This week, the Supreme Court issued a great decision for energy development and a big loss for the Biden administration’s green agenda. By a 6-3 vote, the court ruled to limit significantly the federal government’s power to set overreaching climate regulations. The case, West Virginia v. Environmental Protection Agency, centered on the EPA’s authority to regulate a significant portion of the U.S. economy under a rarely used section of the Clean Air Act.
The ruling is a massive victory for America’s energy workers, independence, and the nation’s economy. It will severely limit what President Joe Biden’s unelected bureaucrats can do on their own.
In his concurring opinion, Justice Neil Gorsuch wrote, “The Constitution does not authorize agencies to use pen-and-phone regulations as substitutes for laws passed by the people’s representatives.” That shouldn’t just apply to the EPA.
The trickle-down effects from this ruling will hopefully be felt across the federal government.

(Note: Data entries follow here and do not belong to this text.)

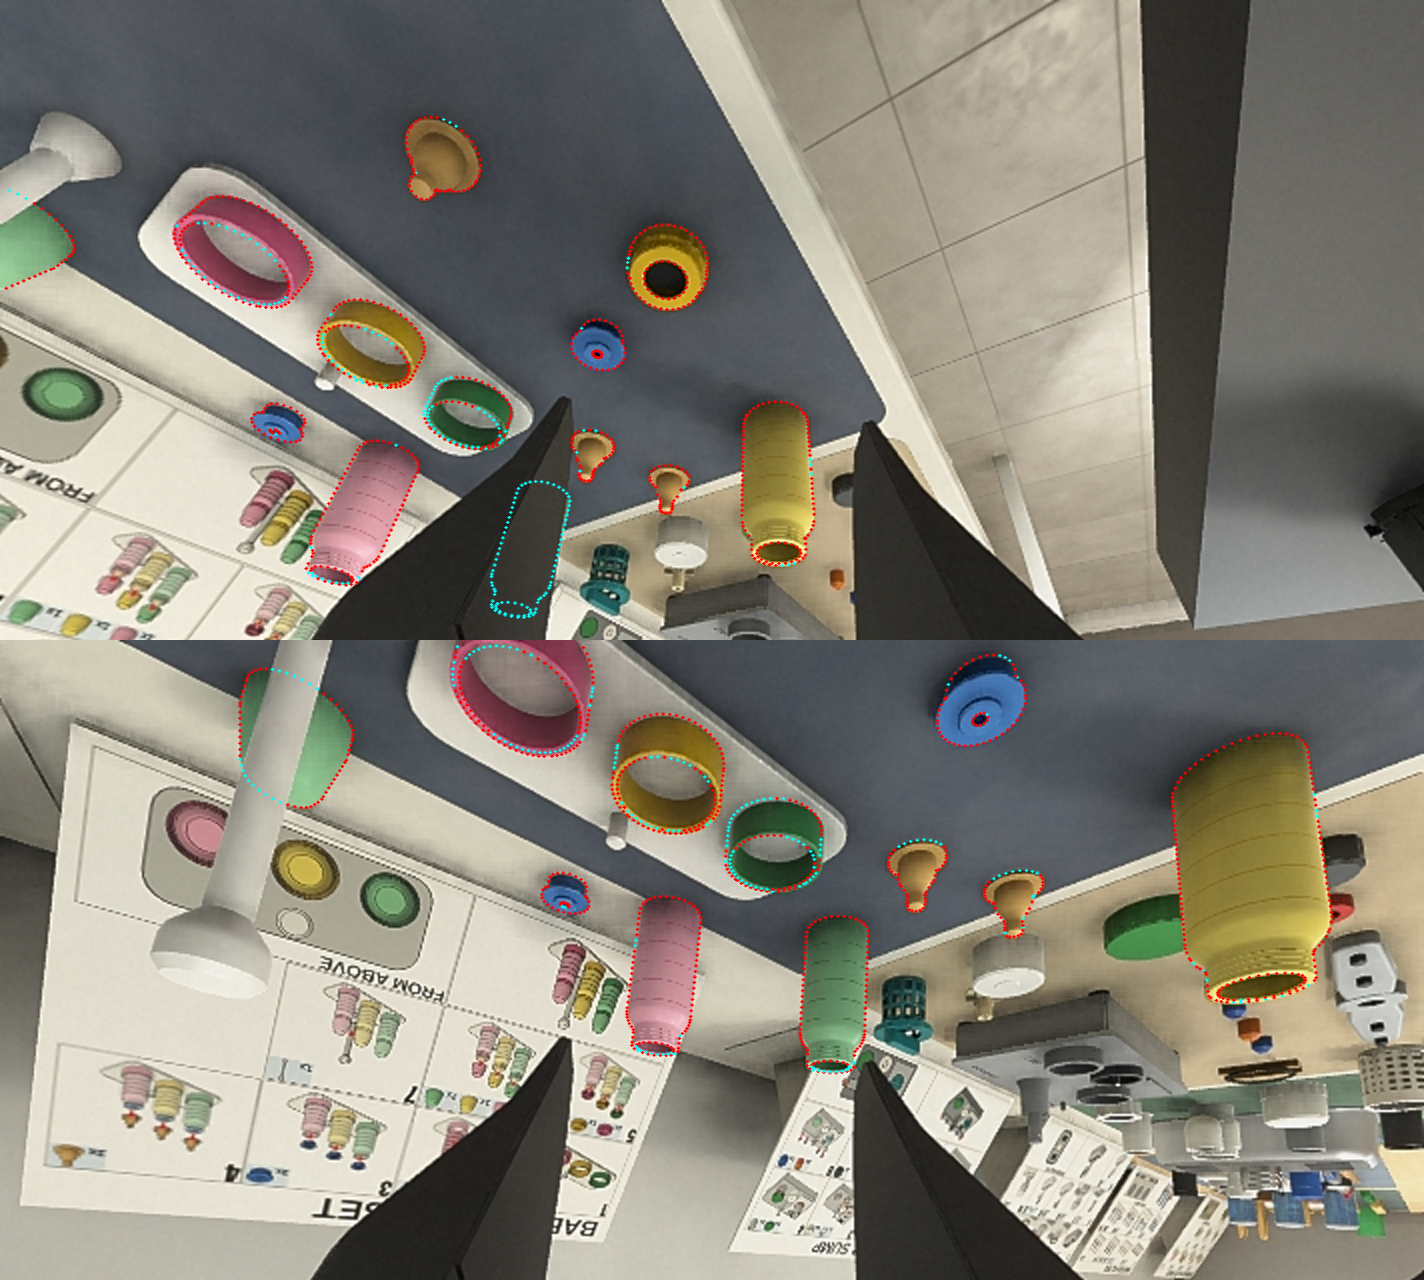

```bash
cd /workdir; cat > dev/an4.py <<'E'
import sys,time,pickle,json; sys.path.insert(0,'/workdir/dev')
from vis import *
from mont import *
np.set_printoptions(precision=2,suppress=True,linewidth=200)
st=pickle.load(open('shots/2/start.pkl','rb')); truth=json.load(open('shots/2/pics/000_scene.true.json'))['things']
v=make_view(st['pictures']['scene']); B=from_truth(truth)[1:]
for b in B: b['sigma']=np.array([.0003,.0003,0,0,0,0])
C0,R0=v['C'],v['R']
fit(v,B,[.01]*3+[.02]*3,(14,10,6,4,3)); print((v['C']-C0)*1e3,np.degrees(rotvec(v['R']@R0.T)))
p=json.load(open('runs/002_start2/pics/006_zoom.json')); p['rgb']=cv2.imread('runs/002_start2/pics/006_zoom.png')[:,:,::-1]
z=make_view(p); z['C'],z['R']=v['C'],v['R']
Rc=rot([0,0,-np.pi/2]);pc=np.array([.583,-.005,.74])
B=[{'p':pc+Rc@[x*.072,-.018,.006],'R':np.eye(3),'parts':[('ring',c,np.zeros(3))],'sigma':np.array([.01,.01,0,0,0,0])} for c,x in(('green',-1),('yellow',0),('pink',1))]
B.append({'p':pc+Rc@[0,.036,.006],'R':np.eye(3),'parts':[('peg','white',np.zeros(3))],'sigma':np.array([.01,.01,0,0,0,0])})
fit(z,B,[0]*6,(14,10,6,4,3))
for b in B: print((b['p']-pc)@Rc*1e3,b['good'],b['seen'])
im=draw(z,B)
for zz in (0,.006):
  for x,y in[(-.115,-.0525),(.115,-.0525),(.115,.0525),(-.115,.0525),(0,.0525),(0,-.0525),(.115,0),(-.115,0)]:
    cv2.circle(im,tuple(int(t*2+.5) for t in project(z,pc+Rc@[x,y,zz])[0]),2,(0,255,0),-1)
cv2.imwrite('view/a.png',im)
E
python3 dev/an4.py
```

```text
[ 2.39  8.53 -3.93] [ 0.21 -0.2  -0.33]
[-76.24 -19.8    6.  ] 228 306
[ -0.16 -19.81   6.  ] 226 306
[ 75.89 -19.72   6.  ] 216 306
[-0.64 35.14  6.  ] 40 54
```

Since coming to office, the Biden administration has pushed unilateral regulations to force the country off abundant and affordable fossil fuel energy sources. These top-down regulations have been punitive and pervasive. Biden and his army of bureaucratic lackeys have tried to do everything in their power to pull the plug on reliable American energy sources, such as oil, natural gas, and coal.
Few examples of Biden’s bureaucratic overreach have been more blatant than the Federal Energy Regulatory Commission. This little-known but very powerful commission is tasked with approving permits for natural gas infrastructure, including pipelines. In February, Richard Glick, chairman of FERC, and the two other Democratic members forced through a rule that would have forced companies seeking pipeline permits to account for greenhouse gas emissions at all phases of natural gas development. This requirement is both unlawful and nearly impossible. This was an attempt to scuttle all new natural gas infrastructure before a shovel ever goes into the ground.
Without pipelines to move natural gas from the Gulf Coast or Appalachia to other regions of the country, the fuel quickly becomes very expensive to ship. FERC had no mandate from Congress to set this rule, but it moved forward on its own anyway. It was a song that was perfectly harmonious with the chorus coming from Biden’s White House.
Fortunately, Sen. Joe Manchin (D-WV) chairs the Senate Committee with oversight of FERC. Manchin has blasted the bureaucratic attempt to kill natural gas projects. Congress never gave FERC the authority to create such a regulation, and Manchin knows it. Glick was forced to hit the pause button on the regulation.
Now, Glick has been renominated by Biden, and his nomination could be considered in the Senate soon. It’s a safe bet that if the Senate confirms Glick, his climate regulation could resurface and be finalized. That’s exactly what Biden and his climate czars, Gina McCarthy and John Kerry, want to see happen, in spite of this Supreme Court ruling.
Glick has been emphatic that he did not take his marching orders from the White House, but his public calendars might tell a different story. According to the Wall Street Journal, Glick regularly met with Ali Zaidi, the White House’s deputy climate czar, every two weeks. It’s hard to imagine that this natural gas policy never came up.
The Senate blocking one nomination and the Supreme Court issuing one landmark ruling won’t stop Biden and his bureaucrats from trying to force punishing climate change regulations on the country. However, they are good reminders that the people’s representatives, not unelected bureaucrats, should be in charge.